Contudo, ao construirmos um gráfico desses pontos, descobrimos que eles não se alinhavam
perfeitamente, formando uma reta, mas apresentavam certa aleatoriedade em sua distribuição. Na
verdade, já deveríamos esperar por isso, pois esses pontos são pontos experimentais e suas medidas
estão sujeitas a erros aleatórios. Devido à distribuição dos pontos, várias retas com diferentes
coeficientes a e b, poderiam ser boas candidatas para descrever o comportamento de nossos pontos
experimentais.
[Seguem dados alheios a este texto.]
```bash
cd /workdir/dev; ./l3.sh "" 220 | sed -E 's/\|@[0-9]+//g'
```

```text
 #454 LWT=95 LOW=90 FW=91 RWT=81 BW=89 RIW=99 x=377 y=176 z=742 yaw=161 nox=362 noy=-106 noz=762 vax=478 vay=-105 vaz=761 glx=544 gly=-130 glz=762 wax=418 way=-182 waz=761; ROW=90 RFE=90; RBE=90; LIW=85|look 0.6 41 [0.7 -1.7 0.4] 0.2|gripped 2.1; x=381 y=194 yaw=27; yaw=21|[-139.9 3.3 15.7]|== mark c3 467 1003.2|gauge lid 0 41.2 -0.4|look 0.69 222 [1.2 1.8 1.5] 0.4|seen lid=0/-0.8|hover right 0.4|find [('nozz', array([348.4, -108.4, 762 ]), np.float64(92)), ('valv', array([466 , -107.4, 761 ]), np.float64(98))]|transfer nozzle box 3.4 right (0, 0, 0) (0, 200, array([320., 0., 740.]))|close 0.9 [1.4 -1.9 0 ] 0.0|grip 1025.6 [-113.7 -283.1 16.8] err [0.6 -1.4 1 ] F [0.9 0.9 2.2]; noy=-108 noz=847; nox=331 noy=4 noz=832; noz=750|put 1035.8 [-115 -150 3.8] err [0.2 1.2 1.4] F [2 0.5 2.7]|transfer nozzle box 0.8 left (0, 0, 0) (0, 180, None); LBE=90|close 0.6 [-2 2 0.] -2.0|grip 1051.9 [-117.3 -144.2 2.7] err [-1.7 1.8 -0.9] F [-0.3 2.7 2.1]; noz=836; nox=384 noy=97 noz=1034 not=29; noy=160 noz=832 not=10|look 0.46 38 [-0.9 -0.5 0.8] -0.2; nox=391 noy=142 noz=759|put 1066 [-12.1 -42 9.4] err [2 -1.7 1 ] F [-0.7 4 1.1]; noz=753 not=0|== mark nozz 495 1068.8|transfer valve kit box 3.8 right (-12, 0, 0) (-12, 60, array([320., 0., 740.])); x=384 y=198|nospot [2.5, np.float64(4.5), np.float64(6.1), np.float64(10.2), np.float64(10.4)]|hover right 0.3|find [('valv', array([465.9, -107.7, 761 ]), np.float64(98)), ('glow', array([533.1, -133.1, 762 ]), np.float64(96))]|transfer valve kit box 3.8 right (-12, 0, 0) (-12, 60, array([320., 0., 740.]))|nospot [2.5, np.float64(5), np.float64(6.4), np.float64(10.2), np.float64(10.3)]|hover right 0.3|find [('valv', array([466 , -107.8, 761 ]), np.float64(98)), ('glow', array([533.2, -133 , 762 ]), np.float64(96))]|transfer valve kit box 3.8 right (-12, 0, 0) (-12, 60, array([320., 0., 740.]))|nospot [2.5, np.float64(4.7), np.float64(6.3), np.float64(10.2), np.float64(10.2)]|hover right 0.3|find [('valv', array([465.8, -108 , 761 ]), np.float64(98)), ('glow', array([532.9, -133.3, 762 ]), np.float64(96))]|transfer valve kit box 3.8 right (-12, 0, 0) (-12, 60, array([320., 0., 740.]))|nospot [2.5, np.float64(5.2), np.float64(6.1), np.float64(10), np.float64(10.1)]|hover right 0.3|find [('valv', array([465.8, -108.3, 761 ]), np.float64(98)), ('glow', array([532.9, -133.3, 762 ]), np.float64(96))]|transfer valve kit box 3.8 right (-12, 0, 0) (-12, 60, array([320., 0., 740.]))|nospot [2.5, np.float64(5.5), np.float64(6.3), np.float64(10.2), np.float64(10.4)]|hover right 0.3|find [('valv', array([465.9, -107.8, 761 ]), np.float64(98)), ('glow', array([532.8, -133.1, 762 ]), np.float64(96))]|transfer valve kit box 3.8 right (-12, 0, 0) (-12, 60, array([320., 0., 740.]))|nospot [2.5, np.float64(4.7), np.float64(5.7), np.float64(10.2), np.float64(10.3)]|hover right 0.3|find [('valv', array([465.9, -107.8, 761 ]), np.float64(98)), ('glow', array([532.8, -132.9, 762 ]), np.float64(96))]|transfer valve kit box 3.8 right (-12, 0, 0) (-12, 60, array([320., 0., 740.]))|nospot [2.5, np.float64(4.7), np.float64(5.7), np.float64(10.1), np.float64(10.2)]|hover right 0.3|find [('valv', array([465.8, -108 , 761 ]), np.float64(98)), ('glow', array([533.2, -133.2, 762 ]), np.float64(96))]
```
Precisávamos, portanto, descobrir qual era a reta que melhor se ajustava aos pontos
experimentais.
Essa é uma situação comum no laboratório: temos um conjunto de pontos experimentais ( x, y )
e gostaríamos de obter a melhor função f ( x) para descrever esses pontos. Esse procedimento é
chamado de regressão ou ajuste de curva. Naturalmente, a primeira pergunta que deve passar por sua
cabeça é: que critério deve ser usado para definir objetivamente o que é a melhor função? Geralmente,
usamos como critério o princípio de máxima verossimilhança. Admitimos que, ao realizarmos um
conjunto de medidas, ocorre o resultado que tem maior probabilidade de ocorrer. Note que isso não
acontece necessariamente. No entanto, essa ainda parece ser a melhor hipótese a ser feita. Segundo
esse princípio, a melhor função f ( x) é aquela para a qual a probabilidade de ocorrência de um dado
conjunto de pontos experimentais é máxima, quando tal função é considerada como a verdadeira.
É importante notar que esse critério estatístico não permite ajustar uma função arbitrária a um
conjunto de pontos experimentais. Por isso o que se considera é o ajuste de uma função particular,
dentro de uma família de funções com forma pré-determinada, aos pontos experimentais. Por exemplo,
procura-se determinar entre todas as retas y = ax + b , quais os valores particulares dos coeficientes a e
b que melhor se ajustam aos pontos experimentais.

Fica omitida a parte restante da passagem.